Died February 23
By: Legacy Staff
10 months ago
Comedian Stan Laurel is known better as one-half of the classic film duo Laurel and Hardy. For decades, Laurel and his comedy partner, Oliver Norvell Hardy, created a string of timeless classics, including the Oscar-winning "The Music Box." After Hardy's death in 1957, Laurel retired from the screen, spending his time answering fan mail and speaking to anyone who cared to dial up his home telephone, as he had the number listed in the Los Angeles telephone book. He starred in nearly 190 films, both silent and talkie, and received an Academy Award for lifetime achievement in 1961. We remember Laurel's life today as well as the lives of other notable people who died this day in history.
2014: Alice Herz-Sommer, Czech pianist and music teacher who survived the Theresienstadt concentration camp and became the subject of the Oscar-winning 2013 documentary "The Lady in Number 6: Music Saved My Life," dies at 110.
Herz-Sommer, her husband, and her son were sent from Prague in 1943 to a concentration camp in the Czech city of Terezin – Theresienstadt in German – where inmates were allowed to stage concerts in which she frequently starred. An estimated 140,000 Jews were sent to Terezin and 33,430 died there. About 88,000 were moved on to Auschwitz and other death camps, where most of them were killed. Herz-Sommer and her son, Stephan, were among fewer than 20,000 who were freed when the notorious camp was liberated by the Soviet army in May 1945. Read more
2013: Paul McIlhenny, U.S. business executive who was the CEO of the family business that makes the Tabasco brand of hot sauce, dies at 68.
2008: Douglas Fraser, U.S. union leader who was the former president of the United Auto Workers, dies at 91.
Fraser was popular with the union's rank and file, who appreciated his candor and accessibility. Everyone called him Doug. Yet he also was a shrewd and pragmatic negotiator who won the respect of Big Three executives, according to his obituary by The Associated Press. In the 1960s and '70s, he helped win such benefits as comprehensive health care, uncapped cost-of-living allowances, and improved working conditions. Fraser considered his finest achievement the UAW's campaign to obtain $1.5 billion in federal loan guarantees for Chrysler in 1979, which saved the automaker from bankruptcy. Read more
2007: Donnie Brooks, U.S. singer who was elected to the Rockabilly Hall of Fame, dies at 71.
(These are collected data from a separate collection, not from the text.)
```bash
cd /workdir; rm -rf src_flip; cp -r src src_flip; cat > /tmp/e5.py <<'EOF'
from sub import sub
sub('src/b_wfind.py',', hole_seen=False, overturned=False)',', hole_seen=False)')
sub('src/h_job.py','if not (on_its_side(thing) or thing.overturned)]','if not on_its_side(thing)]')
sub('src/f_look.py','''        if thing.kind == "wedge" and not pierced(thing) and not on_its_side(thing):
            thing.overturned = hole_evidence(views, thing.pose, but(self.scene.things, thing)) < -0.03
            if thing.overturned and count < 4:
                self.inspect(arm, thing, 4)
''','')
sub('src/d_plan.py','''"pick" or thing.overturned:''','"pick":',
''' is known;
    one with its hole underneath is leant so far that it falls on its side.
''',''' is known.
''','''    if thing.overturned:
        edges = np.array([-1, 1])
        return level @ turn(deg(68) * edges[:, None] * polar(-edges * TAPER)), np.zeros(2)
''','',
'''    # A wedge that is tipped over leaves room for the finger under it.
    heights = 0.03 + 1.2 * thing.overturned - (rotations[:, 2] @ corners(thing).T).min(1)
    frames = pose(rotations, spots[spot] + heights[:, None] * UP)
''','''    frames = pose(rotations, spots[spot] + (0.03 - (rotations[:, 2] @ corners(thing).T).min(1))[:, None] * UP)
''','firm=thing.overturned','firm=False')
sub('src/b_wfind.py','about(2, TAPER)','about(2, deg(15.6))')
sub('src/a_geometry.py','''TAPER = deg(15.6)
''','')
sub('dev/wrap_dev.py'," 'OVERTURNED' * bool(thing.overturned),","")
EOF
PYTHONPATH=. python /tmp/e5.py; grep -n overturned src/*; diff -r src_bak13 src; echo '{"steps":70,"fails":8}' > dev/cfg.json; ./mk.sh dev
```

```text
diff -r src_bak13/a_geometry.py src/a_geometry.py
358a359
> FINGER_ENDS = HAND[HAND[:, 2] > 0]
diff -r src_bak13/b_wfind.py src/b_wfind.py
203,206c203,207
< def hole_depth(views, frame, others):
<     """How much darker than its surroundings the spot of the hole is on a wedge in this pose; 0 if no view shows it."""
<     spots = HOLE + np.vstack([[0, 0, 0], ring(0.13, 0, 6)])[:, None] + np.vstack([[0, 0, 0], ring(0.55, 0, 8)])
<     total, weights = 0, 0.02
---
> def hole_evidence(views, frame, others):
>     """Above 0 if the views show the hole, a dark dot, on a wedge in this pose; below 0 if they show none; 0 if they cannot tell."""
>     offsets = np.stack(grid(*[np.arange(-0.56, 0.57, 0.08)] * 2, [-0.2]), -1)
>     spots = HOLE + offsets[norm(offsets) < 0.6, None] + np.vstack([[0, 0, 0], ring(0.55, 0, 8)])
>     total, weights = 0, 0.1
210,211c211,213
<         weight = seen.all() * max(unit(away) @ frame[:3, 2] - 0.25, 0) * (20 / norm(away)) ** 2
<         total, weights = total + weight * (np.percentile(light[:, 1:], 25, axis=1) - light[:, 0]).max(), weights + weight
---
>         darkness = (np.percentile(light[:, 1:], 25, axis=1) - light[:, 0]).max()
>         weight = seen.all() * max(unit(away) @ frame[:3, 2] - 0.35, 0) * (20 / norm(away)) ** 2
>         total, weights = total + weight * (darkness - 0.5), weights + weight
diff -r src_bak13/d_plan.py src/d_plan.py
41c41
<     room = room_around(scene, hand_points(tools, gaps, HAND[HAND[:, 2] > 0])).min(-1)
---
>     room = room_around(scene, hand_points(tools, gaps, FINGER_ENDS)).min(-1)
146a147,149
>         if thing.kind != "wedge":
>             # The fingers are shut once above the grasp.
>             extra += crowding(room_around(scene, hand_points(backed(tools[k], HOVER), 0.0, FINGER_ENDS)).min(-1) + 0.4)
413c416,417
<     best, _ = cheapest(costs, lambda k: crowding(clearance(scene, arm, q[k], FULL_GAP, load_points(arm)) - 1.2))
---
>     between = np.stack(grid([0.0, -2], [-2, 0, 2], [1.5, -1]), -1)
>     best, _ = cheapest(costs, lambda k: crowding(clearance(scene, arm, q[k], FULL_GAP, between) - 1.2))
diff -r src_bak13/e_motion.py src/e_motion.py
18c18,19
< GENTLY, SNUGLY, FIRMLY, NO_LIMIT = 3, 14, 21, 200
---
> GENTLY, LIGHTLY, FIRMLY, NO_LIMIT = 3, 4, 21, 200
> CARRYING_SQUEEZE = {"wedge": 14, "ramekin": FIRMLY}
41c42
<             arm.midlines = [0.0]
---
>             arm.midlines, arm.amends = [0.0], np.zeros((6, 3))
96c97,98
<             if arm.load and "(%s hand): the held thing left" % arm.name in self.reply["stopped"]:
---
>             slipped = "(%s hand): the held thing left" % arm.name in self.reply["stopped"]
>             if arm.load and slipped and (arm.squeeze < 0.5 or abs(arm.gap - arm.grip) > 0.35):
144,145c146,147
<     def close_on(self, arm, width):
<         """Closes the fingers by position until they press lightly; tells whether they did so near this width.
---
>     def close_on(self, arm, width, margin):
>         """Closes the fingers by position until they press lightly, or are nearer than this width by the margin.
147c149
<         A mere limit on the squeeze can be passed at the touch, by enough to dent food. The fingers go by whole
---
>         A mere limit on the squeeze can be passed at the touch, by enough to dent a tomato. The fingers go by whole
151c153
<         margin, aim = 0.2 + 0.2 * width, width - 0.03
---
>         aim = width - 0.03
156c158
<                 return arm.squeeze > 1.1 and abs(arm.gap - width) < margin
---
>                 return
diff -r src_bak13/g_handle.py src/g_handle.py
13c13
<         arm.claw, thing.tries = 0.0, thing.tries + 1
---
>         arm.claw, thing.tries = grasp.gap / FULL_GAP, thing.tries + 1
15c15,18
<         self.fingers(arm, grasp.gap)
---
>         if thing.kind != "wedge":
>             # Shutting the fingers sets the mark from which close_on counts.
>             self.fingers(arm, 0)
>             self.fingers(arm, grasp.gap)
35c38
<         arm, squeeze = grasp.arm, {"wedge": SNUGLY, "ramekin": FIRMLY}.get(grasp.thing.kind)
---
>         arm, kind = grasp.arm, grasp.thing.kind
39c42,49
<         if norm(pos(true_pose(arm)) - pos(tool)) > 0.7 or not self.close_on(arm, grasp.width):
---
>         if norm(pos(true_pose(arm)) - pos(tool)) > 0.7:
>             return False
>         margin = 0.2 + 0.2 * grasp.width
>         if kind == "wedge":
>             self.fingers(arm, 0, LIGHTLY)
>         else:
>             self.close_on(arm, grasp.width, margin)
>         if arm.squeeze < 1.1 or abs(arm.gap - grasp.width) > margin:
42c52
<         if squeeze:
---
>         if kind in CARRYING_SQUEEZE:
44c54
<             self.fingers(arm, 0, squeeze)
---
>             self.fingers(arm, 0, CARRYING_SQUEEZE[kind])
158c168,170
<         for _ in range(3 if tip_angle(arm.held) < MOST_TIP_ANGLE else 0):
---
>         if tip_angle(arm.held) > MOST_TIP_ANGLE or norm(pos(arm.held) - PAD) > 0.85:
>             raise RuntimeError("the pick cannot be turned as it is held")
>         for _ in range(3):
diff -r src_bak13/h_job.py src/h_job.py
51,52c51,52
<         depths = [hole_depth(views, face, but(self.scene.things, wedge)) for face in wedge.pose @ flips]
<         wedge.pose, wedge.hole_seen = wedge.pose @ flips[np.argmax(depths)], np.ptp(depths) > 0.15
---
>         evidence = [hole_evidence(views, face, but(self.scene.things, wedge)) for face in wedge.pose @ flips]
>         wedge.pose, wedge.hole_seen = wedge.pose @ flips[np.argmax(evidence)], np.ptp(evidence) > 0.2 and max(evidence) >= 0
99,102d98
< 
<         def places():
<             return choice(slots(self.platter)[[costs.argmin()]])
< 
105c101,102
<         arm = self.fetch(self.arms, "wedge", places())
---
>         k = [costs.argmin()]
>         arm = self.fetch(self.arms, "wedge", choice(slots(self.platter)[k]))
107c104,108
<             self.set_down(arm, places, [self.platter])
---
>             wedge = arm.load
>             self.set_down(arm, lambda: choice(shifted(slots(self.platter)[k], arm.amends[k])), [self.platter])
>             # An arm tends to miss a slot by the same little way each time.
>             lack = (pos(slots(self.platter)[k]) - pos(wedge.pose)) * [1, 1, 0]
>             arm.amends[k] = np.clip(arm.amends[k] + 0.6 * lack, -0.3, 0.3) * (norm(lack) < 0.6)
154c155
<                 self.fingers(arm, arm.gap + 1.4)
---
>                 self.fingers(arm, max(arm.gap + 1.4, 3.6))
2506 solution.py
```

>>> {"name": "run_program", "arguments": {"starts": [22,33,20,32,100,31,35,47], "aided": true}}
2004: Don Cornell, U.S. pop singer who was popular in the 1940s and '50s and sold more than 50 million records, dies at 84.
2003: Howie Epstein, U.S. rock musician who was the bassist for Tom Petty and the Heartbreakers, dies at 47.
2000: Ofra Haza, Israeli singer who achieved international success and was considered the Madonna of Israel, dies at 42.
Haza's fame reached an international level when she was chosen as Israel's representative in the 1983 Eurovision Song Contest. Her performance was a symbolically charged moment, as the competition was staged in Munich, Germany – where 11 years previously, Israeli Olympians were taken hostage and killed by a Palestinian terrorist organization – and her song "Chai" featured the lyric "Israel is alive." Haza took second prize and the song became an international hit. It also brought her an unprecedented level of stardom in her home country. Read more
1999: Rick Wilson, U.S. professional wrestler who was known as the Renegade and was at one time the World Championship Wrestling champion, dies by suicide at 33.
1998: Philip Abbott, U.S. actor known best for his role as Arthur Ward on the TV series "The F.B.I.," dies at 74.
1997: Tony Williams, U.S. jazz drummer who was at one time a member of Miles Davis' band and is considered one of the most influential jazz drummers to come out of the 1960s, dies at 51.
1995: Melvin Franklin, U.S. singer who was a member of the Temptations, dies at 52.
1995: James Herriot, English author known for writing "All Creatures Great and Small," dies at 78.
1992: Jacquelyn Hyde, U.S. actress who had roles in Sydney Pollack's "They Shoot Horses, Don't They?" and Woody Allen's "Take the Money and Run," dies at 60.
1983: Adrian Boult, English conductor who was the chief conductor of the London Philharmonic Orchestra, dies at 93.
1976: Fuzzy Knight, U.S. actor who was very popular as a cowboy sidekick in Westerns, dies at 74.
1974: Harry Ruby, U.S. composer and screenwriter who co-wrote the song "I Wanna Be Loved by You" and wrote some of the Marx Brothers movies, dies at 79.
1965: Stan Laurel, English comedian who was well-known as Laurel in the comedy duo Laurel and Hardy, dies at 74.
1821: John Keats, English Romantic poet known for poems including "Ode on a Grecian Urn," dies at 25.